23/03/2009 - 08h05
Banco deve indenizar por assalto a cofre de aluguel
A Quarta Turma do Superior Tribunal de Justiça (STJ) manteve a decisão que condenou o Banco Citibank S/A ao pagamento de indenização por danos morais a clientes que tiveram seus pertences roubados de cofre mantido em sua agência.
Os ministros da Turma seguiram o
entendimento do relator, ministro João Otávio de Noronha, de que é de
responsabilidade da instituição financeira a subtração fraudulenta dos
conteúdos dos cofres que mantém sob sua guarda, independentemente da natureza
jurídica do contrato ajustado – se de mero depósito ou de locação ou de
contrato misto, formado pelos dois anteriores.

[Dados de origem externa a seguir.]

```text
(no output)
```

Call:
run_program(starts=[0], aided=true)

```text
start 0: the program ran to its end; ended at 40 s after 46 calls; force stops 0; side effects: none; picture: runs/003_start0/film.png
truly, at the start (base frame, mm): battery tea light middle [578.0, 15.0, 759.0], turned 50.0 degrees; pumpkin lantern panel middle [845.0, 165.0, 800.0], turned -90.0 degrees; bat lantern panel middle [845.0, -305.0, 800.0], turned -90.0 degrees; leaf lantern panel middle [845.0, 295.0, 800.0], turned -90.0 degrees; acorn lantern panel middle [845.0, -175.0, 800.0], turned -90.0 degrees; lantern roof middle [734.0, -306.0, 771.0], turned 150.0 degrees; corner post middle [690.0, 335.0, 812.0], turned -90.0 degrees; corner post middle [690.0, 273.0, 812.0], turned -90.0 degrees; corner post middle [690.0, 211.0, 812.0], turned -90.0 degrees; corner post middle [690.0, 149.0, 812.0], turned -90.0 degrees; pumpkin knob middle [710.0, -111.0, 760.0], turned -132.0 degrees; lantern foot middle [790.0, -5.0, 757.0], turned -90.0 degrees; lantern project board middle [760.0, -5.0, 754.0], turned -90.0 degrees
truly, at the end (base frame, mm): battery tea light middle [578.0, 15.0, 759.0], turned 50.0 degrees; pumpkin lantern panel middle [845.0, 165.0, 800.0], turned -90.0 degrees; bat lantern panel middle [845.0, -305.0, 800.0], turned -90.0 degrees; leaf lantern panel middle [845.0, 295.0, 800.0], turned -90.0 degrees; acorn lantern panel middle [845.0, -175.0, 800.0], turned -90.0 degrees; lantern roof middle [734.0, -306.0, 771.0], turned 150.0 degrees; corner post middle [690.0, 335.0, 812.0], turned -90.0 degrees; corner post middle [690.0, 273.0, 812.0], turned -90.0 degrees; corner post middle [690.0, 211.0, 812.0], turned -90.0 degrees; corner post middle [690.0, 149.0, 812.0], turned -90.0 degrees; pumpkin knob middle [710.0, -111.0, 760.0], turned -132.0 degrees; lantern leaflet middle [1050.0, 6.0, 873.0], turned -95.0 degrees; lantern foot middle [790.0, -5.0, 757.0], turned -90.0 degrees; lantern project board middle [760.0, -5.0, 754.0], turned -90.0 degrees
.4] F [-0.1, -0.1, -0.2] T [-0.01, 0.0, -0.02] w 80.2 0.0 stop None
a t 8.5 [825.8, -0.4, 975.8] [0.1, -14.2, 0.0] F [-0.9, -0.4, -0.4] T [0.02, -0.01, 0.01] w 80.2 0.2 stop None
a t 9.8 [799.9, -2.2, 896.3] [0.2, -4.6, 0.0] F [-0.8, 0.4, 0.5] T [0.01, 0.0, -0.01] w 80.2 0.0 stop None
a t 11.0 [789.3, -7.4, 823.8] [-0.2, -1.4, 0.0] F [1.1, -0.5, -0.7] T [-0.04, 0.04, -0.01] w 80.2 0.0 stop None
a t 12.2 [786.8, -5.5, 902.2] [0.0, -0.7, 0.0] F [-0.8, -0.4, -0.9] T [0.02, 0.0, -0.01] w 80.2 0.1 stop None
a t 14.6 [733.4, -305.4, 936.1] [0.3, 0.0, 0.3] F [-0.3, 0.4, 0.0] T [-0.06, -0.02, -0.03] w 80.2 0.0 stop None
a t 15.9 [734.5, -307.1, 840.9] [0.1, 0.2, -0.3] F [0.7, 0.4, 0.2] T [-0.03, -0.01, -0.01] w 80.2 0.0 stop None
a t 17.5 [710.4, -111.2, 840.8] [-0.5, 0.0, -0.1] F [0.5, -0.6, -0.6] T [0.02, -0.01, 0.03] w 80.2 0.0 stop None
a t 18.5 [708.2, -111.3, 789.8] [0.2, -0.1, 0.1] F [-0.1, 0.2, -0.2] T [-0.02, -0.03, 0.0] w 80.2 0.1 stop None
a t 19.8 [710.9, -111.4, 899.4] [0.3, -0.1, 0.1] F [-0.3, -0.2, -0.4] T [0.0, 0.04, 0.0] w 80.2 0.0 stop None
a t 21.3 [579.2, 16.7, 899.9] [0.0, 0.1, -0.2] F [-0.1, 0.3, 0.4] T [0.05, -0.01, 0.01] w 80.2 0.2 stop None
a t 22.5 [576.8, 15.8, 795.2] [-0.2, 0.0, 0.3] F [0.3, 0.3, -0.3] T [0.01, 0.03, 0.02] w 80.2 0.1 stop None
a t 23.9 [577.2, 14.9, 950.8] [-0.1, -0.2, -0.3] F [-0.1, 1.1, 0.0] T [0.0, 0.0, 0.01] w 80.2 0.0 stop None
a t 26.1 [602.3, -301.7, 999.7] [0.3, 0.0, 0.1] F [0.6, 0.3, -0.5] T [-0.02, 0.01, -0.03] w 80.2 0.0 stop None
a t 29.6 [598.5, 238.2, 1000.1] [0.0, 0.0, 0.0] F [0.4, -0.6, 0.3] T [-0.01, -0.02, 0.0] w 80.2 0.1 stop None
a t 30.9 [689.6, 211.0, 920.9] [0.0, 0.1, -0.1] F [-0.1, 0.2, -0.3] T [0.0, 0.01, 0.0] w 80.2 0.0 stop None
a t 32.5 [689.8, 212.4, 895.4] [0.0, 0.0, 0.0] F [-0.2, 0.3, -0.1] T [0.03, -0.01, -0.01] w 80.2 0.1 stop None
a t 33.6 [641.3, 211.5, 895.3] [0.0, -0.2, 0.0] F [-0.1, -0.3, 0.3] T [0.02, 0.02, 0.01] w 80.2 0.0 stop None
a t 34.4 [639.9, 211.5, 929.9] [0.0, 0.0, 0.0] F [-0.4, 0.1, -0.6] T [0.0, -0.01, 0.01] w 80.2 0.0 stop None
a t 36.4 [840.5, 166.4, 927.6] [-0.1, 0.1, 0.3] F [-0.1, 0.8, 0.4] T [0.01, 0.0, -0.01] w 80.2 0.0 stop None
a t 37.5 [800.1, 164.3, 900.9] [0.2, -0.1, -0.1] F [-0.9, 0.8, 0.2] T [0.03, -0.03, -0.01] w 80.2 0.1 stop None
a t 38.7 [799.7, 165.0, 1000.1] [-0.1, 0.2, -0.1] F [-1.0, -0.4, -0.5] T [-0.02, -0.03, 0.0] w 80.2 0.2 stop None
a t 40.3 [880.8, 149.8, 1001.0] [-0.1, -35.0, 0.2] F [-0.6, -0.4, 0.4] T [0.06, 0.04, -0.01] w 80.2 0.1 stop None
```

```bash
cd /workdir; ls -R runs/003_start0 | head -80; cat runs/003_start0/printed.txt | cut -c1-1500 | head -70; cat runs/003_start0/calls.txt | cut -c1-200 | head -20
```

“Trata-se do risco profissional, segundo o qual deve o banco arcar com o ônus
de seu exercício profissional, de modo a responder pelos danos causados a
clientes e terceiros, pois são decorrentes da prática comercial
lucrativa.Assim, se a instituição financeira obtém lucros com a prática que
desenvolve, deve, de outra parte, assumir os riscos a ela inerentes”,
assinalou o relator.
No caso, os autores da ação locaram um dos cofres mantidos em uma agência do
Citibank para a guarda de objetos e valores. Ocorreu que a agência foi
assaltada por meliantes e, após arrombarem grande parte dos cofres de aluguel,
entre eles o dos autores, levaram o que neles estava depositado.
Com base nisso, foi pedida indenização por danos morais e materiais. O
Tribunal de Justiça de Pernambuco afastou a indenização por danos morais ao
entendimento de que a ocorrência que levou ao abalo moral não poderia ser
atribuída a fato ocasionado pelo banco, mas por terceiros.
Quanto aos danos materiais, o Tribunal de Justiça reformou a sentença para
reduzir a indenização ao que efetivamente os autores lograram comprovar que
tinham depositado no cofre em questão.
Inconformado, o banco recorreu sustentando que não foi reconhecido que roubo
de cofre decorre de força maior, de modo que o banco não deve ser responsável
por nenhuma indenização. Alegou, ainda, que a excludente de responsabilidade
por ato de terceiro não seria aplicável ao caso, já que a responsabilidade por
roubo é inerente à natureza do contrato de locação de cofre.